I'm now feeling like I should have just called you to have this conversation.
I think blogging is semi-dead. Mine flat-lined long ago. I do still love reading blogs for those that are still going strong, though. For me instagram is the new keep-in-touch. I love that I can send my mom a link to everything I have posted and she can see what we're up to as well.
sad face. hugs too. i will be praying for that homey feeling to envelop you.
as for blogging, the only reason i stopped was because i was too sick, then too depressed, then too pissed off at my life. there would've been an unacceptable number of expletives (yes, there is an acceptable number) and i would've scared a number of people. i plan to get right back in there soon. i have a draft of what happened the last 8 mo, i just have to get the strength to live through the flashbacks and finish it.

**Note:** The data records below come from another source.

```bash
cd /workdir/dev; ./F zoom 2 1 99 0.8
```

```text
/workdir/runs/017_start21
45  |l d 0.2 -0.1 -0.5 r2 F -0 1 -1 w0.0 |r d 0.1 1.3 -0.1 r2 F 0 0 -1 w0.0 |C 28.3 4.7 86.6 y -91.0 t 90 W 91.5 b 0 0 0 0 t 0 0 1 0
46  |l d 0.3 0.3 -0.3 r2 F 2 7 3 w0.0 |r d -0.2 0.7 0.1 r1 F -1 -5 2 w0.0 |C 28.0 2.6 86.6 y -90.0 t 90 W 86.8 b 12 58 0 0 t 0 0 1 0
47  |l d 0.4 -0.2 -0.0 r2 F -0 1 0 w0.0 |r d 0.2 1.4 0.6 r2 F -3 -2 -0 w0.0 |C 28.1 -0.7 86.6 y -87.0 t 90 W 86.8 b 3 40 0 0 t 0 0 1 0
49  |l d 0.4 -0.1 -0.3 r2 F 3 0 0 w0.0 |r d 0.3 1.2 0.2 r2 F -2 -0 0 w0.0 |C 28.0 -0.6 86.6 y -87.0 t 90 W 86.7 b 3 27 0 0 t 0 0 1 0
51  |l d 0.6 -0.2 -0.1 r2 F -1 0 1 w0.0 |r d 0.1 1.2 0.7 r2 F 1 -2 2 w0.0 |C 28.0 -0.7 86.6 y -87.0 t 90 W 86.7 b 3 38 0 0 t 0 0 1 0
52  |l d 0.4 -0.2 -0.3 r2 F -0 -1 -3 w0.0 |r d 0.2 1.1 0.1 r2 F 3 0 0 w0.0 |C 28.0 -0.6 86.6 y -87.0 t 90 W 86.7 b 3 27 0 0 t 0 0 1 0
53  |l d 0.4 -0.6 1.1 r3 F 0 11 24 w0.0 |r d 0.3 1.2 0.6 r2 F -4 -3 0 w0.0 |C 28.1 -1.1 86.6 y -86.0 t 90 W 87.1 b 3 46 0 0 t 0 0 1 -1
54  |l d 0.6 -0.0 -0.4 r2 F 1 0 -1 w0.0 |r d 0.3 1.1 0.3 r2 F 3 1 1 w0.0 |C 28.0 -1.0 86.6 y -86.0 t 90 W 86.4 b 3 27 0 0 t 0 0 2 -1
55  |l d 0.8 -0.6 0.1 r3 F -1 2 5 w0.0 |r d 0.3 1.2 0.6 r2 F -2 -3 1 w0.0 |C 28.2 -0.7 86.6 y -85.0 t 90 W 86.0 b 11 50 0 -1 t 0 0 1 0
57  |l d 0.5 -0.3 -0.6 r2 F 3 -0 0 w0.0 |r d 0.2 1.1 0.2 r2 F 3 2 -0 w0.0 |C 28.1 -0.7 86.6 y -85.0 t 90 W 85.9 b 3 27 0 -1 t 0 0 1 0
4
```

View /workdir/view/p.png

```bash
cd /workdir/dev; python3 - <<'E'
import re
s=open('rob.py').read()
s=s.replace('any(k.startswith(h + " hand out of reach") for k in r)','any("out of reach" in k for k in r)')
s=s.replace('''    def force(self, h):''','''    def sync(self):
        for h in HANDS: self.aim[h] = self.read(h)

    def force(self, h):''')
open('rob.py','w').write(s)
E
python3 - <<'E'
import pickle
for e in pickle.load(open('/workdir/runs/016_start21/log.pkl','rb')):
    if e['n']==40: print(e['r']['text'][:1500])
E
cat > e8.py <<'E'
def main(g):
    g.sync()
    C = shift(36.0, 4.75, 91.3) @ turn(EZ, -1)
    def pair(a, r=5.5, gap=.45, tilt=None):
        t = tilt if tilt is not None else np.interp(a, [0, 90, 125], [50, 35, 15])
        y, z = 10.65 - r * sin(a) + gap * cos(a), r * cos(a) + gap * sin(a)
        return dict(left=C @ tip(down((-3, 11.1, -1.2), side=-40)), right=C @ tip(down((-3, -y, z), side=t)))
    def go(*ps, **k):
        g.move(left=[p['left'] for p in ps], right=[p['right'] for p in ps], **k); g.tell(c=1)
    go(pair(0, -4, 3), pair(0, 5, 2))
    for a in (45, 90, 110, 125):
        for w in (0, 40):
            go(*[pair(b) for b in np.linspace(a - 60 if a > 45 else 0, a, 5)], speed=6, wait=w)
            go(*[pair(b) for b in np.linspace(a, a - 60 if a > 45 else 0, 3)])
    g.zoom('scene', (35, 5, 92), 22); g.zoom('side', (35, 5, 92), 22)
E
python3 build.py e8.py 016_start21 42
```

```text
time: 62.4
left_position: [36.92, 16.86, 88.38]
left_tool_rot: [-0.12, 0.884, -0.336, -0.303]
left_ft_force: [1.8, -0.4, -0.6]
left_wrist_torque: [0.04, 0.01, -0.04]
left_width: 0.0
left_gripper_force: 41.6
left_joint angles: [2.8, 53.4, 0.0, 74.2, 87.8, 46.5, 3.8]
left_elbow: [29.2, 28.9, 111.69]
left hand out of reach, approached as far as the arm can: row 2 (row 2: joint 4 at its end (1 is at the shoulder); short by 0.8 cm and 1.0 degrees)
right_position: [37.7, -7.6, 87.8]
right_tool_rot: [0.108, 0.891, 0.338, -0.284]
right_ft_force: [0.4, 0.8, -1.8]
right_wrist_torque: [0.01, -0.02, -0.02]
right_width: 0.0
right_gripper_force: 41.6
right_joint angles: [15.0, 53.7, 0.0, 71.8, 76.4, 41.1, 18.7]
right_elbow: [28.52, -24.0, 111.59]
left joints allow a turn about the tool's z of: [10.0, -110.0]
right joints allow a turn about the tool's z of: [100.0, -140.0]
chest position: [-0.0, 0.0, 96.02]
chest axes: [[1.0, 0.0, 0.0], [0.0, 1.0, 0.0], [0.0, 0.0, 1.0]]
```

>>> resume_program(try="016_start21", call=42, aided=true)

See, Indie & I understand each other. She counts moles, I can't stop blogging. I don't care if no one even reads it - I do it for me, for a creative (using that term loosely) outlet, blah blah blah.
We already talked about home on the phone. But still. Sigh.
I'm loving Jill's hotline idea, except that I feel really lucky to get to call my nearest & dearest whenever I darn well please.
BFF.
Greetings! I was hoping you could answer my quick question about your blog! My name is Heather and my email is Lifesabanquet1(at)gmail(dot)com :-)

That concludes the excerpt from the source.